February 14th was my last day at college before the semester break. The following day, full of excitement, I set off for Argentina. Arriving in El Chalten, I could hardly believe my luck — – the first weather window was due to arrive in just a few days. Caro and I decided to make the most of it. Opting for a slightly longer approach but with less up and down, we set off on February 18th and headed for the Passo Marconi, pitching our tent just before the start of the glacier. On the second day we went over the pass and across the Southern Patagonian Ice Field to the Circo de los Altares, where we camped for the night. Friday was an easier day, climbing up to the bivouac site at the base of the Elmo. On the way up, at the Col de la Esperenza, we met a Slovenian team (Luka Lindic, Luka Krajnc and Tadej Krišelj) who had just done the Adela traverse and were also intending to climb the Ragni Route the following day. In the early evening, Caro and I sat and chatted with the Slovenians at the Elmo bivouac (we knew that it would have been crazy to bivi on the Ragni Route in the sunshine). We even had music, as the Slovenian team had brought a couple of little speakers with them.
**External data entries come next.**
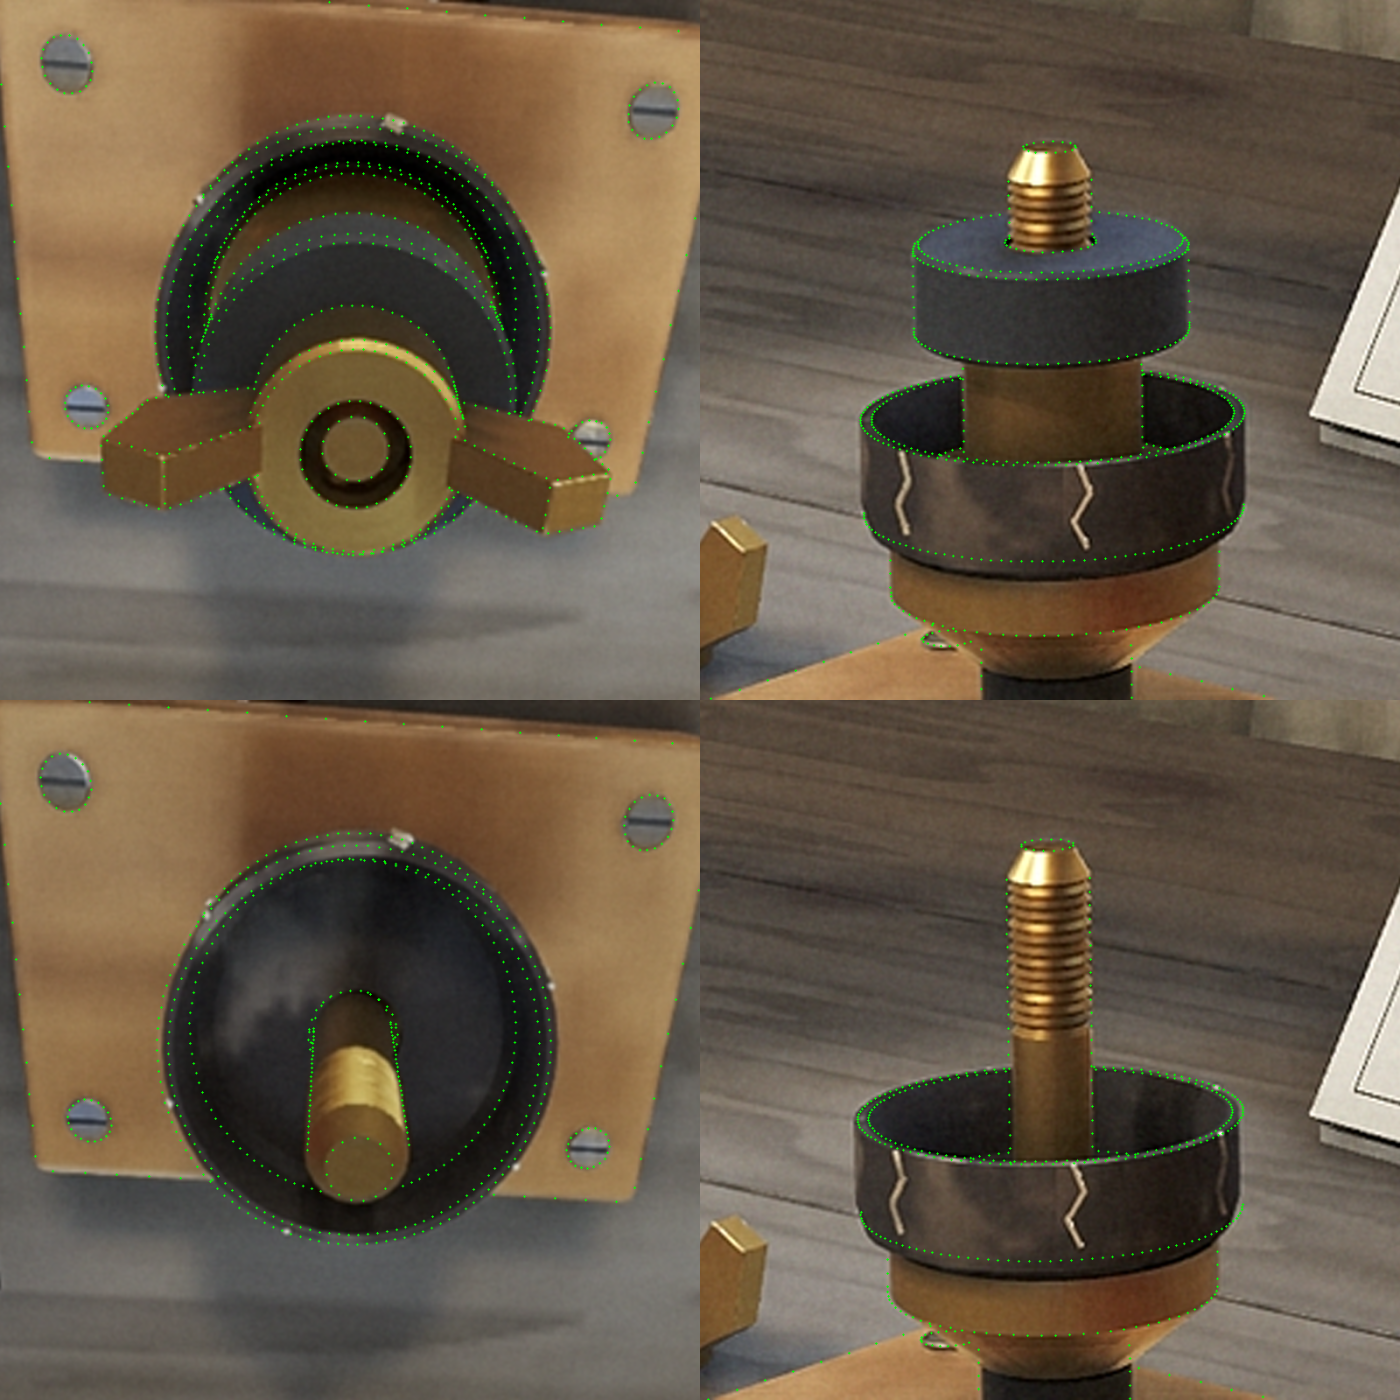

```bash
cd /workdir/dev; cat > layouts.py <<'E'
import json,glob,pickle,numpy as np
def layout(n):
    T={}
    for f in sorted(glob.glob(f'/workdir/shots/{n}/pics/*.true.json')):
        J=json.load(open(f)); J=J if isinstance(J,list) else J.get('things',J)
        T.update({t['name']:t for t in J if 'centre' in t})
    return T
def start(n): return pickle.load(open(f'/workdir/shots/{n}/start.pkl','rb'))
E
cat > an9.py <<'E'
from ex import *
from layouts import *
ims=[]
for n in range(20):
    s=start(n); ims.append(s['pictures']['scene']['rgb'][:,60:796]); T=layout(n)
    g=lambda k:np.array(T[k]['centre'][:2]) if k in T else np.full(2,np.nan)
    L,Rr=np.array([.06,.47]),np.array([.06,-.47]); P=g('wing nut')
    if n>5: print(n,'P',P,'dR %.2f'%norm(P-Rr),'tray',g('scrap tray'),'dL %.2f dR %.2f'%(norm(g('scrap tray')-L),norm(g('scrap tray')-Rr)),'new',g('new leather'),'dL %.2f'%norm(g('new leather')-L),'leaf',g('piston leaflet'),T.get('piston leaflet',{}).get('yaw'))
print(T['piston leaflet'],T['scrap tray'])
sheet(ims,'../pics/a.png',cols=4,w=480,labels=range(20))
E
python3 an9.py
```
Christina starting the second last pitch (C) Caro North


The alarm went off at 2.30 in the morning. We ate breakfast, melted snow, took the tent down and buried our surplus gear in the snow, and at 4am on the dot Caro set off climbing straight from the bivi. After the first few pitches to the base of the Elmo it was my turn to lead the first proper pitch on the Elmo. We knew from talking to other teams that this pitch was not to be underestimated this season. The snow was deep and unconsolidated in places and I fought my way up a short, slightly overhanging section into a kind of snow-ice gully that had some good gear placements. It was still dark as we climbed the following two mixed pitches but I was able to lead the third in the daylight. The view at that time of the morning was just incredibly beautiful, although we didn’t have much time to enjoy it as we worked our way up to the Headwall. This turned out to be easier than expected, which was good. It was followed by three long pitches and a short one, with the whole range of snow and ice types, including snow-ice tunnels and rime ice. By 14 o’clock the route was in the bag as Caro cruised the last pitch in a stylish display of climbing to stand on the summit of Cerro Torre. The view from up there was breathtaking: out over the Ice Field and over to Fitz Roy, Poincenot and El Chalten — – a stunning 360° panorama that I certainly won’t forget in a hurry. Man, we were stoked!

But getting to the summit was only half way — – we still had the descent to do. We rappelled down to our last bivi spot and dug out the gear we’d stashed there, then carried on down to the Circo de Los Altares. So far so good. It had been a long day so as the sun went down we decided to pitch the tent, eat some food and get a couple of hours sleep. Sunday morning we set off very early. The whole day was one big fight against the wind and after a 20 hour slog we arrived back in El Chalten, dead tired but still smiling.

I would like to thank Rolando Garibotti for his incredibly helpful advice and support during our stay in Patagonia. A big thank you also goes to my sponsors and my family. Thanks guys!’’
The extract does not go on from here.